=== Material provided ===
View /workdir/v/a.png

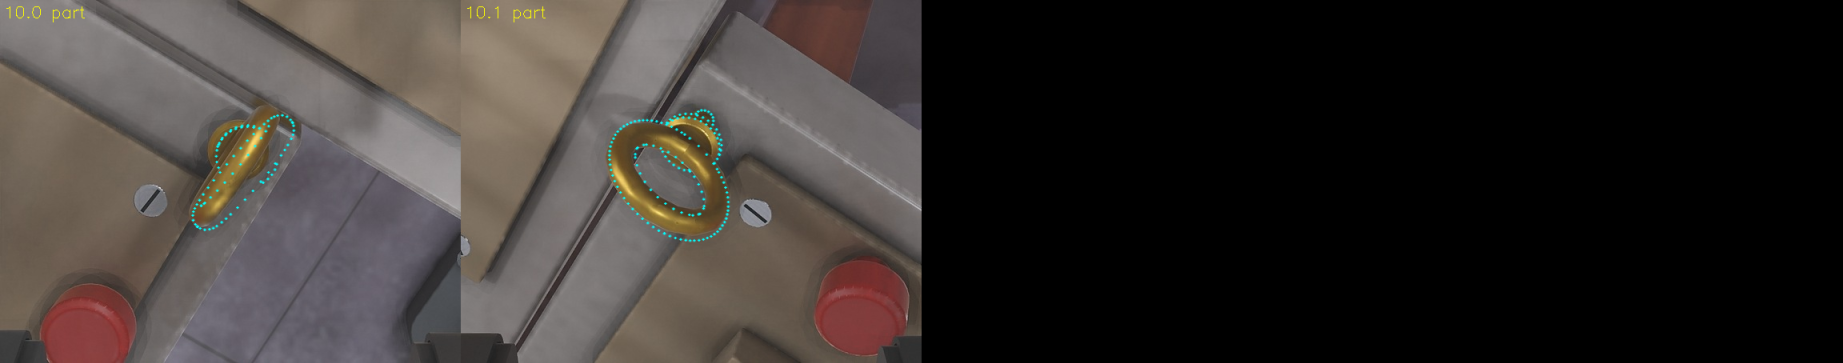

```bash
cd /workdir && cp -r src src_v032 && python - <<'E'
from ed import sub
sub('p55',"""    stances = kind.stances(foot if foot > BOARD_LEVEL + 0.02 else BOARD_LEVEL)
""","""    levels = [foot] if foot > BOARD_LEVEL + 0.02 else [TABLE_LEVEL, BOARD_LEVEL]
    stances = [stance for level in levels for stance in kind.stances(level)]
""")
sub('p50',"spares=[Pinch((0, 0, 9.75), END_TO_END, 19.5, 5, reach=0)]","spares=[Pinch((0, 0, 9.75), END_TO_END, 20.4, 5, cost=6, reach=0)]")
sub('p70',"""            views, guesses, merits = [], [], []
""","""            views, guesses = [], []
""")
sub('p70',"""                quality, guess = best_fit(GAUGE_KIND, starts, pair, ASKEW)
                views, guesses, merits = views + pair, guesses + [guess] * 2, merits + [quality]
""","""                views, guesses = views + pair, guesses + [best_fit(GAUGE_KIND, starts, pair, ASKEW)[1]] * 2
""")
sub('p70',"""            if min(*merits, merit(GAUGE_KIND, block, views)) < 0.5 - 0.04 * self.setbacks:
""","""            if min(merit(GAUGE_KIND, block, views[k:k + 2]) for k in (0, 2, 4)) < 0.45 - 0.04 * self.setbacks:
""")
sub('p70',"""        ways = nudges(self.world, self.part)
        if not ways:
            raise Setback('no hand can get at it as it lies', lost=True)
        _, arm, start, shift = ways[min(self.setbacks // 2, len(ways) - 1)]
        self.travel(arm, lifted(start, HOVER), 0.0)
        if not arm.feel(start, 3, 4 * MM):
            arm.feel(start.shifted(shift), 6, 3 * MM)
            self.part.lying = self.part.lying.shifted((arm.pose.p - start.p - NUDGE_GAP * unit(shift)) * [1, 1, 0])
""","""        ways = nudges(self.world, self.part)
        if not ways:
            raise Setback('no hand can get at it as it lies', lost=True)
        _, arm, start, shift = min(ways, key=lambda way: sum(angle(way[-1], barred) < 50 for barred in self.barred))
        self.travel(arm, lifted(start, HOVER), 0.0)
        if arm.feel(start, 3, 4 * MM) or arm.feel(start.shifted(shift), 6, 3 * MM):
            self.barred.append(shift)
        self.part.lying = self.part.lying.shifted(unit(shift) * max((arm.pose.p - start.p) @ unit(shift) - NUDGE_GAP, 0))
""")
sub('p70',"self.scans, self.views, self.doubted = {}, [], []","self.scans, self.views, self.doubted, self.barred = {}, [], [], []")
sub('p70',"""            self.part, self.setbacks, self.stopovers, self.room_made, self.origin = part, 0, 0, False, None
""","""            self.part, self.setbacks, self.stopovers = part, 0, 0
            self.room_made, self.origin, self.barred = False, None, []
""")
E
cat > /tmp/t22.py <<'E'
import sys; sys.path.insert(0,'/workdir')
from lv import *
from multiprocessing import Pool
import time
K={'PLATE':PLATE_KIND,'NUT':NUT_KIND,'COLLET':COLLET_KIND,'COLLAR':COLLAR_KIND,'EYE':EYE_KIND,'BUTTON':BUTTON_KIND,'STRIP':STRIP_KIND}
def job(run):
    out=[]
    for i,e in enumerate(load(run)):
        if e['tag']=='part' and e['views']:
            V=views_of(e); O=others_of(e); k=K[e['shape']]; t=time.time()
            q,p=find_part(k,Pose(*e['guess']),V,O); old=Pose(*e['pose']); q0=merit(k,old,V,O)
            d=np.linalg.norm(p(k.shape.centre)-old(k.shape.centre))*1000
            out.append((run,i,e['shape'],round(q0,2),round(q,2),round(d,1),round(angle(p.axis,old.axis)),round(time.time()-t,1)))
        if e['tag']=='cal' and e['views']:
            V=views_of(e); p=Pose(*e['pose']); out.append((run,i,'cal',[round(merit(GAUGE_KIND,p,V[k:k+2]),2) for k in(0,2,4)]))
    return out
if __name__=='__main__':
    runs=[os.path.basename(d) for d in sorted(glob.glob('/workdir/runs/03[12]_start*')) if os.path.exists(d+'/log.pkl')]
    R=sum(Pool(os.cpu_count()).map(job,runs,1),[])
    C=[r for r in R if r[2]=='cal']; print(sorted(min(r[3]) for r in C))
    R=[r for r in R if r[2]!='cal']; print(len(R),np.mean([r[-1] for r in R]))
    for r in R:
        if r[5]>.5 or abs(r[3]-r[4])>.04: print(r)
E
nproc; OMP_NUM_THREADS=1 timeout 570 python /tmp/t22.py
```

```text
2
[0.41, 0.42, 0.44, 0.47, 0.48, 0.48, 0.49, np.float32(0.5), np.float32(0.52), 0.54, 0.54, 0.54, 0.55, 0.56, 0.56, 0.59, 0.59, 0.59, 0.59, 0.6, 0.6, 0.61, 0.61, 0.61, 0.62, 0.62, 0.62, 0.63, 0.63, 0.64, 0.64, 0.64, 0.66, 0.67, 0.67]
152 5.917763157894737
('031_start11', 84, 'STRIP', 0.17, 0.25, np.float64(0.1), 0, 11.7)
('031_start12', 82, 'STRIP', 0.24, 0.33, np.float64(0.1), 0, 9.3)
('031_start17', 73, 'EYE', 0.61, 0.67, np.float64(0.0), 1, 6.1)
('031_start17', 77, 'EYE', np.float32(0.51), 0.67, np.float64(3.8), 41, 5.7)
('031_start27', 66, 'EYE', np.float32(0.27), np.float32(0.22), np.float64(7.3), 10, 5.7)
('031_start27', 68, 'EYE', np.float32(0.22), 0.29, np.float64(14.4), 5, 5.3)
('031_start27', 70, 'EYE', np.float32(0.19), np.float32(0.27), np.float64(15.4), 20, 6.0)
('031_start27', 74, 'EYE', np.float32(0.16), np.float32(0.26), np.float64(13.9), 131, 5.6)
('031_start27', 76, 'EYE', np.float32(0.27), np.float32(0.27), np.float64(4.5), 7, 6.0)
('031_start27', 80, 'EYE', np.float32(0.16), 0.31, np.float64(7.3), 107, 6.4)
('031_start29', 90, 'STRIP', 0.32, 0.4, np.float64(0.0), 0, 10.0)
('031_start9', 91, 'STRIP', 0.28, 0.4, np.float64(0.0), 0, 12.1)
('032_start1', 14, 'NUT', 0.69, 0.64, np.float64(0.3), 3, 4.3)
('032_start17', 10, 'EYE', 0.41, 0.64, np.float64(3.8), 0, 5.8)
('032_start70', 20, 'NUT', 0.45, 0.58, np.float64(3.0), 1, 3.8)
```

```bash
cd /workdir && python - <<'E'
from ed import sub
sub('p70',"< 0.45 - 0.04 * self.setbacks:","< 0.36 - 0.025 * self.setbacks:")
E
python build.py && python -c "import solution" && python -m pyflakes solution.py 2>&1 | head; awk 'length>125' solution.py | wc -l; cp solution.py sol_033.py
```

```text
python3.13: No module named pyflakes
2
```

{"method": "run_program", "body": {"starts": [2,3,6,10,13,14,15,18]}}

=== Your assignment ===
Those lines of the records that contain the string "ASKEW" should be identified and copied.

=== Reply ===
sub('p70',"""                quality, guess = best_fit(GAUGE_KIND, starts, pair, ASKEW)
""","""                views, guesses = views + pair, guesses + [best_fit(GAUGE_KIND, starts, pair, ASKEW)[1]] * 2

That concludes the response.